Author: Salesian Missions

Publication Date: August 04, 2020

INDIA: Salesian Missions donor funding aids 13 families with tea saplings to start tea gardens

Tea laborers are now able to become owners of small tea gardens and develop long-term sustainable income.

NEW ROCHELLE, NY (Aug. 4, 2020) The Anma Integrated Development Association (AIDA) was able to support 13 farmers with tea saplings thanks to donor funding from Salesian Missions, the U.S. development arm of the Salesians of Don Bosco. The tea project was developed in 2008 to help tea garden laborers in Assam, a state in northeastern India. The area is known for its wildlife, archeological sites and tea plantations.

India is one of the largest tea producers in the world with close to 70 percent of its tea consumed within India itself. The Indian tea industry has grown to own many global tea brands and has evolved into one of the most technologically equipped tea industries in the world. The districts of Golaghat, Sibsagar, Dibrugarh and Tinsukia in Assam have a large number of tea estates.

The tea estates are tended to by laborers, who despite working long hours often do not earn enough wages to meet their basic needs or escape poverty. Many tea laborers own small parcels of land but, for various reasons, leave the land uncultivated while they leave home to work at larger tea estates. In times of financial crisis, they are often forced to mortgage their land for small loans and when they are unable to repay the loans, the land is forfeited. Salesian missionaries in India, aware of this difficult situation, are working to provide opportunities for tea laborers to break the cycle of poverty.

“The goal of the project is to help tea laborers begin to cultivate their land, allowing them to become owners of their own small tea gardens and develop a long-term sustainable income,” said Father Gus Baek, director of Salesian Missions. “Tea laborers are provided start-up assistance either through financial resources or through the donation of tea saplings, which helps them to develop their own business and gain financial security.”

Laborers are also taught business and technical skills relating to the tea market and, capitalizing on their years of working on larger tea estates, they can develop a sustainable income to help them escape poverty. Many former laborers have developed stronger self-confidence and a renewed sense of dignity through the project.

One recipient is Manglu Bhumij, age 39, who has six family members including his mother, wife and three children.
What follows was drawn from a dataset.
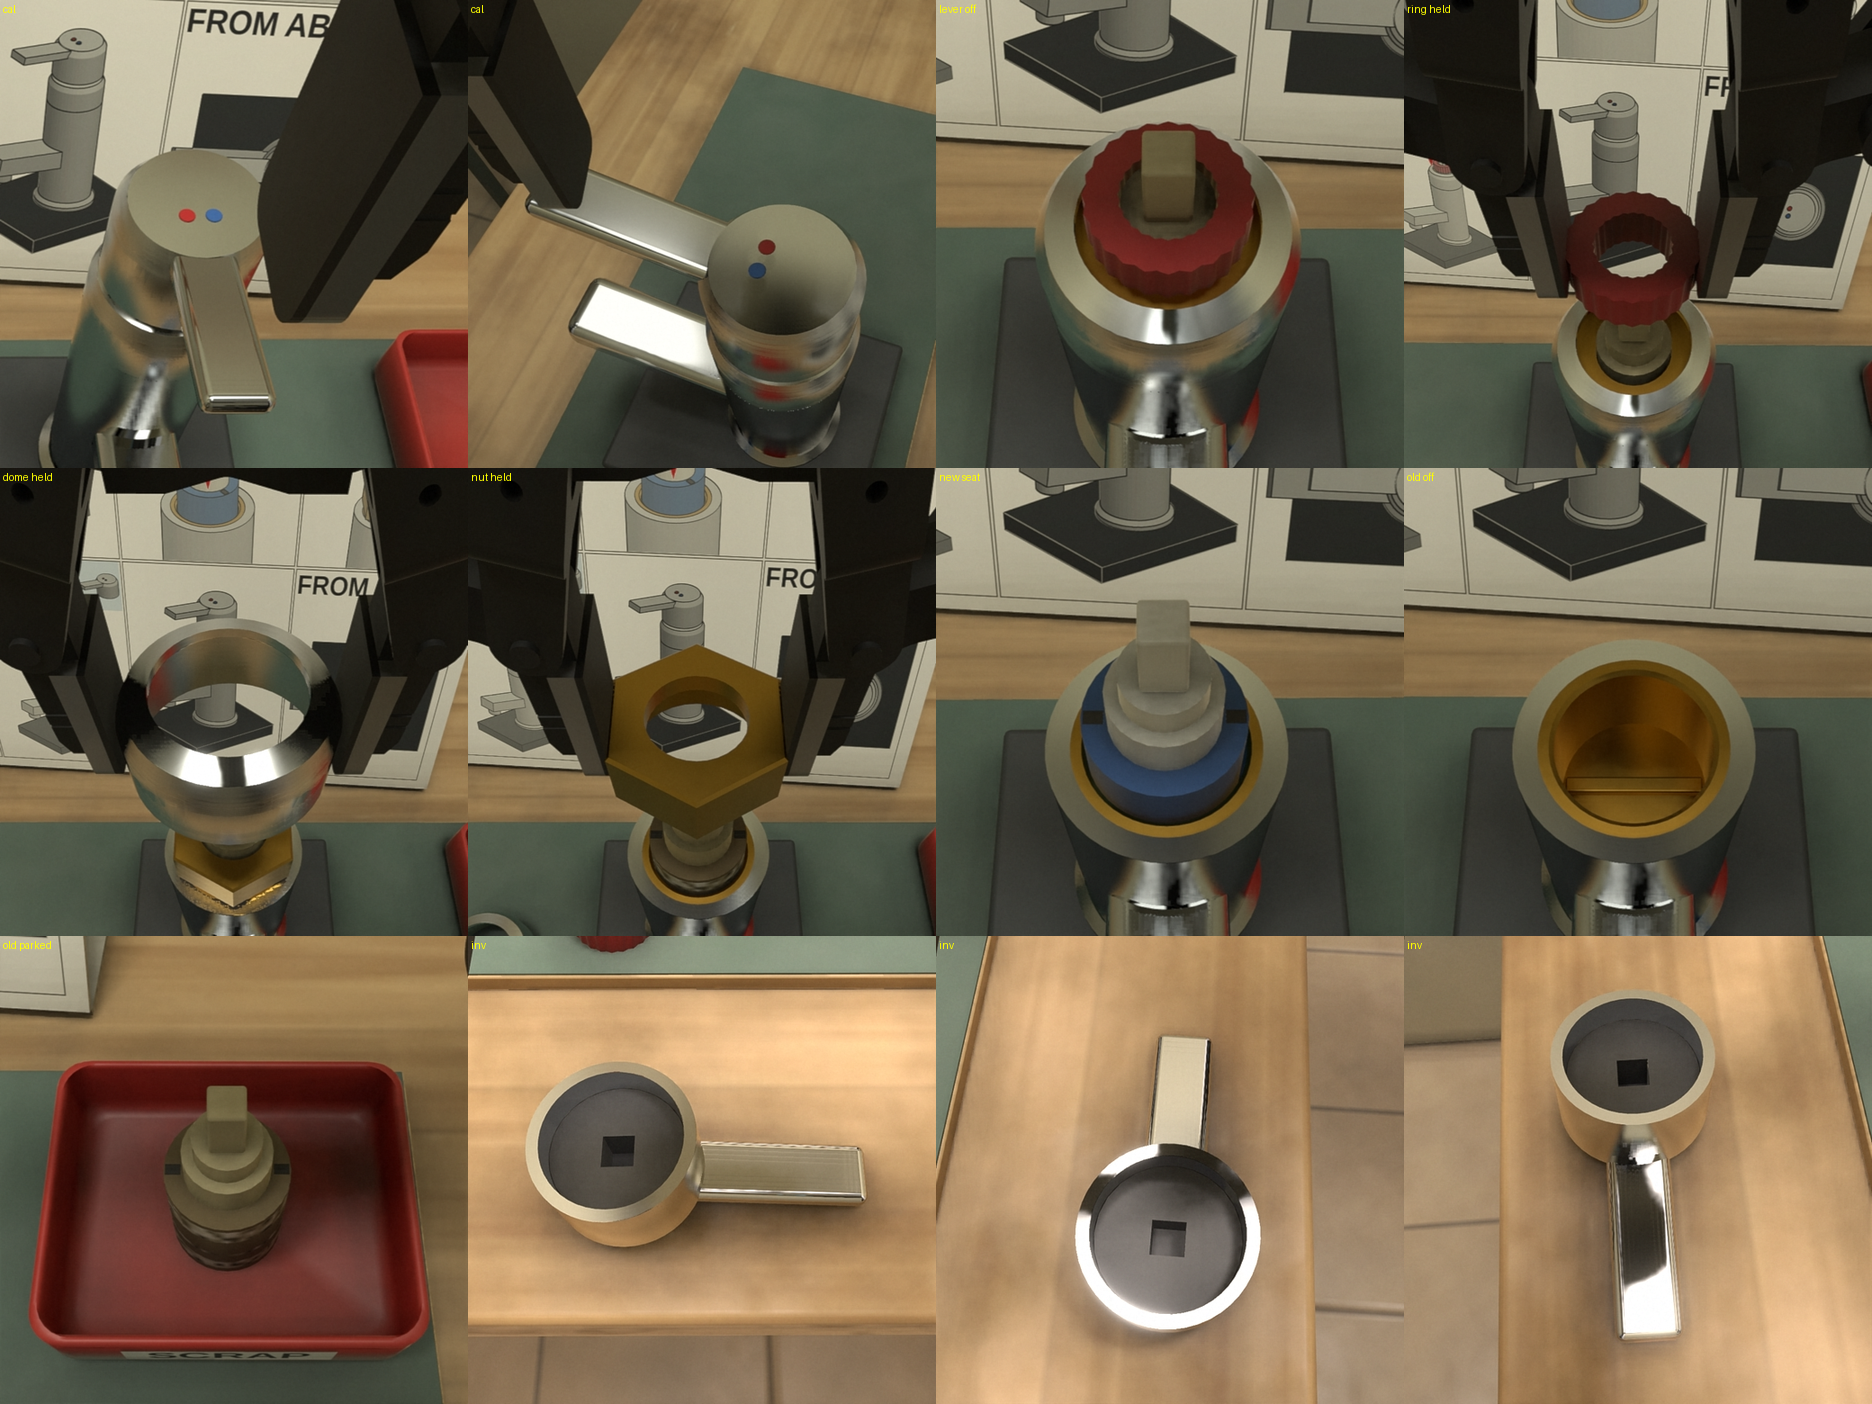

He is a daily wage earner and his wife looks after household work along with managing a small tea garden. Bhumij had more than an acre of unutilized land when he heard about the opportunity through AIDA. He immediately applied and prepared his land for cultivation. Bhumij said it was an unexpected opportunity for him to get financial support within a short time. He also thanked the AIDA staff for providing ideas for multi-cropping along with tea. Soon after the planting, he cultivated dal in his tea garden for extra income.

The COVID-19 pandemic has strained tea laborers financially because they were out of work during the lockdown. The lockdown started during the first plucking of tea leaves, which forced tea garden laborers to lose two months of income. Tea farmers supported through AIDA also suffered during the lockdown period since most are daily wage workers. All the beneficiaries, however, have a ration card under the national food security program so they did have some added support.

India has the world’s fourth largest economy but more than 22 percent of the country lives in poverty. About 31 percent of the world’s multidimensionally poor children live in India, according to a report by the Oxford Poverty and Human Development Initiative. A multidimensionally poor child is one who lacks at least one-third of 10 indicators, grouped into three dimensions of poverty: health, education and standard of living.

Salesian missionaries living and working in India place special emphasis on rescuing and rehabilitating children engaged in child labor. There are Salesian-run programs throughout the country that have helped hundreds of thousands of vulnerable youth through the years, and this work continues today.